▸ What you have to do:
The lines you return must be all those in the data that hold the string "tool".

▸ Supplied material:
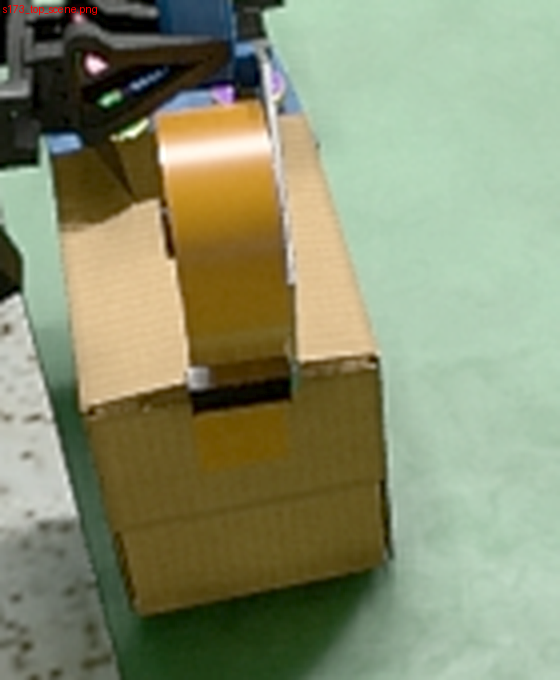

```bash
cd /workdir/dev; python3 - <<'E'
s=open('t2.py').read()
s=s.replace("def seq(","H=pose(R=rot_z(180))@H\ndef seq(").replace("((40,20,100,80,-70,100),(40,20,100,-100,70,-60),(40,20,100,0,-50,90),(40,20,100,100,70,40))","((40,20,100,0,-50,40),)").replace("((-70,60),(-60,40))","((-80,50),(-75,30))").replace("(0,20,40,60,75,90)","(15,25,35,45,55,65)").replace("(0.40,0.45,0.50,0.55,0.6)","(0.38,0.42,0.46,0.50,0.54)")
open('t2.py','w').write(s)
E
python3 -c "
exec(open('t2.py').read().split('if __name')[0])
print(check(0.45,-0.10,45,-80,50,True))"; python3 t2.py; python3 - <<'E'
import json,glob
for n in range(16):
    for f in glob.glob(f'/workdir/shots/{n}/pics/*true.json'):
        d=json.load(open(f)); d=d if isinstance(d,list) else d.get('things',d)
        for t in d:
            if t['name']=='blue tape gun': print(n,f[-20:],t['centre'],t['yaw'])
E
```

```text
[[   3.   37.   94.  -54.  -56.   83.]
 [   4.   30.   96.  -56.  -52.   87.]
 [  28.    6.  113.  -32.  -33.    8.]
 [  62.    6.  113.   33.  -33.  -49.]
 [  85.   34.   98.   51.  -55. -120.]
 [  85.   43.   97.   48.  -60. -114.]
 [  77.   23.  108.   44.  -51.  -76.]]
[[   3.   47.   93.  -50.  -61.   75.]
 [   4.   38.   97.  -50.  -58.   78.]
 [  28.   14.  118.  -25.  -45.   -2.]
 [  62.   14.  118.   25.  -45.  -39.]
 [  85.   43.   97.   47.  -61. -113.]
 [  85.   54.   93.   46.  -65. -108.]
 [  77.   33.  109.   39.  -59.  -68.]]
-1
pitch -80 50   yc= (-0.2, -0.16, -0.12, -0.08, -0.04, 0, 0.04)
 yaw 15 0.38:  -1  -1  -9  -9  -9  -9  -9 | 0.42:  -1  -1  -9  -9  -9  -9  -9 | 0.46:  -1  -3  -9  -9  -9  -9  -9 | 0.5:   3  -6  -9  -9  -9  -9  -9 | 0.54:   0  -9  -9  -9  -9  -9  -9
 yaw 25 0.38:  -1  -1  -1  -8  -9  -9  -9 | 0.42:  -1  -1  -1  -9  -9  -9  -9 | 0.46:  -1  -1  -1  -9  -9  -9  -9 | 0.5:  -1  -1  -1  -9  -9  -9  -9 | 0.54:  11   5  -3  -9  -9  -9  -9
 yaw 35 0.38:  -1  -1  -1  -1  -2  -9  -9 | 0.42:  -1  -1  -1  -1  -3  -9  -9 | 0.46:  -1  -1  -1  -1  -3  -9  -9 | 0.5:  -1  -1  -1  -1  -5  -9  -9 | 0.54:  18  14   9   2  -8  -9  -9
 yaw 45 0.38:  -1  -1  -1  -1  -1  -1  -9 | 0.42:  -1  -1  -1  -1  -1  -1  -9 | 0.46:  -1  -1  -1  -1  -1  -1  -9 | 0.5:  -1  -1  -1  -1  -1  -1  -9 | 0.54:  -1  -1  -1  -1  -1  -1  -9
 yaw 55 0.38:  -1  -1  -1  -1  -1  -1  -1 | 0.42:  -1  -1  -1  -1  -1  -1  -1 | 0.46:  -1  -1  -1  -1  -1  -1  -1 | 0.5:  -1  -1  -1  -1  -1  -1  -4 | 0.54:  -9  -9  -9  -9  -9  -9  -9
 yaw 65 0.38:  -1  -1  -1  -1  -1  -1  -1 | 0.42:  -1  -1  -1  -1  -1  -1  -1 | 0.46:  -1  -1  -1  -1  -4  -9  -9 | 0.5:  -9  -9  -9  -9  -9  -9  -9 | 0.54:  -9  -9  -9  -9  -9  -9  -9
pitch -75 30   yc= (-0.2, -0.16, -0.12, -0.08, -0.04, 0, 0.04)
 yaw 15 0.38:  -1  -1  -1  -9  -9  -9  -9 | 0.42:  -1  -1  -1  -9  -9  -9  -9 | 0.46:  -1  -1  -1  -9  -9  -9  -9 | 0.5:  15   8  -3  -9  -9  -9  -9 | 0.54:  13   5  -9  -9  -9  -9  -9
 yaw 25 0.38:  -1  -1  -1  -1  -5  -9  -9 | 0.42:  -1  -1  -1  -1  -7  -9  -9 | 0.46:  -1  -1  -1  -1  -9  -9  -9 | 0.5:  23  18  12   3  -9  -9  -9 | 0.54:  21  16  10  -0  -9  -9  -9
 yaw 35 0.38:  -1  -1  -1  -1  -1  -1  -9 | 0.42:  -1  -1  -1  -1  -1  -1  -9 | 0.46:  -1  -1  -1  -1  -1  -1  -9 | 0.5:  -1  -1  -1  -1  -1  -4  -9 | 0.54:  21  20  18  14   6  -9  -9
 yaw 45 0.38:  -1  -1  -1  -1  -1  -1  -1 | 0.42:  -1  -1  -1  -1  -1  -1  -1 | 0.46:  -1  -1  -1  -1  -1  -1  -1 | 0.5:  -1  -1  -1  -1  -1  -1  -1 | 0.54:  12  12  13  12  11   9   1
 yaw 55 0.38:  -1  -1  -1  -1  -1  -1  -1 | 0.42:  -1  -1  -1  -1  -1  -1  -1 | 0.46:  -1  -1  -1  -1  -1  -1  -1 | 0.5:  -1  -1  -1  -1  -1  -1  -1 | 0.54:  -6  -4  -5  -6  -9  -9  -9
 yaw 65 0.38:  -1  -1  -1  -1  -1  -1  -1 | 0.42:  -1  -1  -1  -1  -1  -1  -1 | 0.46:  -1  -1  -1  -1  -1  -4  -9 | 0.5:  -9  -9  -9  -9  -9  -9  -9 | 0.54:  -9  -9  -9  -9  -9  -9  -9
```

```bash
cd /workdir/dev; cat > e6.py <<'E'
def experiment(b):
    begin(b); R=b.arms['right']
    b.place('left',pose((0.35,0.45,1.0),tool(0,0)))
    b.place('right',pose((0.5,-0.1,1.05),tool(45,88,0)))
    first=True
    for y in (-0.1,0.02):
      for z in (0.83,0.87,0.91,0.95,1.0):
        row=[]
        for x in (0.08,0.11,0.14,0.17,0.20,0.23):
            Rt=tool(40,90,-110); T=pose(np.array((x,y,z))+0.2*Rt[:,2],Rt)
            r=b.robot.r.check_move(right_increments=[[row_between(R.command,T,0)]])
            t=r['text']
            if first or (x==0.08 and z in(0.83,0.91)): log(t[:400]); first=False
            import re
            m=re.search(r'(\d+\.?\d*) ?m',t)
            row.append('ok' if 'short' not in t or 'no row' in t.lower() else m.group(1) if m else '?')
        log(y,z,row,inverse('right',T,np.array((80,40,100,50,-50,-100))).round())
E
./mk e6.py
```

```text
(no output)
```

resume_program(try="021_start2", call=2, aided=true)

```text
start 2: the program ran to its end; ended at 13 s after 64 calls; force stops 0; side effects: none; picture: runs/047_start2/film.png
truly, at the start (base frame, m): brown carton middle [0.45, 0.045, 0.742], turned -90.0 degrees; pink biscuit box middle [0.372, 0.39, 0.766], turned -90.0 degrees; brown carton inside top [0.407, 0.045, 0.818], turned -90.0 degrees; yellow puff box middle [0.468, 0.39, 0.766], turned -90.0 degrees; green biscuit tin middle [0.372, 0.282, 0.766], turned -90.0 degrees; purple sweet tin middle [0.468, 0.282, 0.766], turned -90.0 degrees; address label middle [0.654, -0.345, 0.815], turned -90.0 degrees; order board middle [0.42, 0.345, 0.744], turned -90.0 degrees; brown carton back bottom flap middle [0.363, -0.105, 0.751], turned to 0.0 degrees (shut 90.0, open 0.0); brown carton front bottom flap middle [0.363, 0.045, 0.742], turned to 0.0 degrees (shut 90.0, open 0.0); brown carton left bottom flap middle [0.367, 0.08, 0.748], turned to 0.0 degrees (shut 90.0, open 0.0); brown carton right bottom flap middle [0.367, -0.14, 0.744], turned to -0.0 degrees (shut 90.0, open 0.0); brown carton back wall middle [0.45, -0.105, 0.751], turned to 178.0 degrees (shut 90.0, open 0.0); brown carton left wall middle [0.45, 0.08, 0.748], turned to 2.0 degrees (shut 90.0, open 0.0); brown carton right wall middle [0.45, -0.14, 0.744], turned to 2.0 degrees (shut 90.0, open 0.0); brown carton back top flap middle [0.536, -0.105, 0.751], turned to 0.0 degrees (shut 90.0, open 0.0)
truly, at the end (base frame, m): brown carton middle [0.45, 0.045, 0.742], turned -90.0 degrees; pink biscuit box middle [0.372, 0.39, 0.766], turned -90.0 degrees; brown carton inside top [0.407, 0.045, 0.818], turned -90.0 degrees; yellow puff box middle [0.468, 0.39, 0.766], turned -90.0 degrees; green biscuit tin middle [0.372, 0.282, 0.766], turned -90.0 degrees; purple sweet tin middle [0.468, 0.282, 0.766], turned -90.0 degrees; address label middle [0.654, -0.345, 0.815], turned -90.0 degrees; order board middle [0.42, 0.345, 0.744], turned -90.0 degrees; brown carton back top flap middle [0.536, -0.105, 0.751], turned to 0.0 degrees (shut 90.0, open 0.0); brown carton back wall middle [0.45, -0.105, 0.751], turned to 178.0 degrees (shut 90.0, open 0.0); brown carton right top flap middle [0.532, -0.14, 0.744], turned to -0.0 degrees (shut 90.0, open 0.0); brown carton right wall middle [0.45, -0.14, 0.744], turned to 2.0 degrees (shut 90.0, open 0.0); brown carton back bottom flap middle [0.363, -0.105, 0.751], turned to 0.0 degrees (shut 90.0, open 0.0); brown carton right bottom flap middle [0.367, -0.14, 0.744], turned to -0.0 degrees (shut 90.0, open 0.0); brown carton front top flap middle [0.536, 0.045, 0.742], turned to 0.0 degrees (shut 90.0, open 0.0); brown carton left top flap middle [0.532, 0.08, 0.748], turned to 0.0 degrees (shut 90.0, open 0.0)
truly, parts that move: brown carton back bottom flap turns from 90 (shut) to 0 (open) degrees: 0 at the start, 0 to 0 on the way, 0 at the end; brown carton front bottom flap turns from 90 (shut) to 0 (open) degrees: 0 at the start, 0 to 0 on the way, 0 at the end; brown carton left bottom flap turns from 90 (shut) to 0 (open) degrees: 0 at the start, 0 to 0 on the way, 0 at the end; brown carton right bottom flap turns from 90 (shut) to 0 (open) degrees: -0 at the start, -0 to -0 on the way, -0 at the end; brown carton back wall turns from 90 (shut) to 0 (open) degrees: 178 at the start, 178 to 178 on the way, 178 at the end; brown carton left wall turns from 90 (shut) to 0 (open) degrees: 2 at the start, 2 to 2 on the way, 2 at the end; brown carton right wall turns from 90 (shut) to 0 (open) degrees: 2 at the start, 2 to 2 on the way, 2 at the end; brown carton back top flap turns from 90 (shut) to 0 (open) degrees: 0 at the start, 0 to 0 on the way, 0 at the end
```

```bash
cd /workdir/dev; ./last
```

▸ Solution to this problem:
    b.place('left',pose((0.35,0.45,1.0),tool(0,0)))
    b.place('right',pose((0.5,-0.1,1.05),tool(45,88,0)))
            Rt=tool(40,90,-110); T=pose(np.array((x,y,z))+0.2*Rt[:,2],Rt)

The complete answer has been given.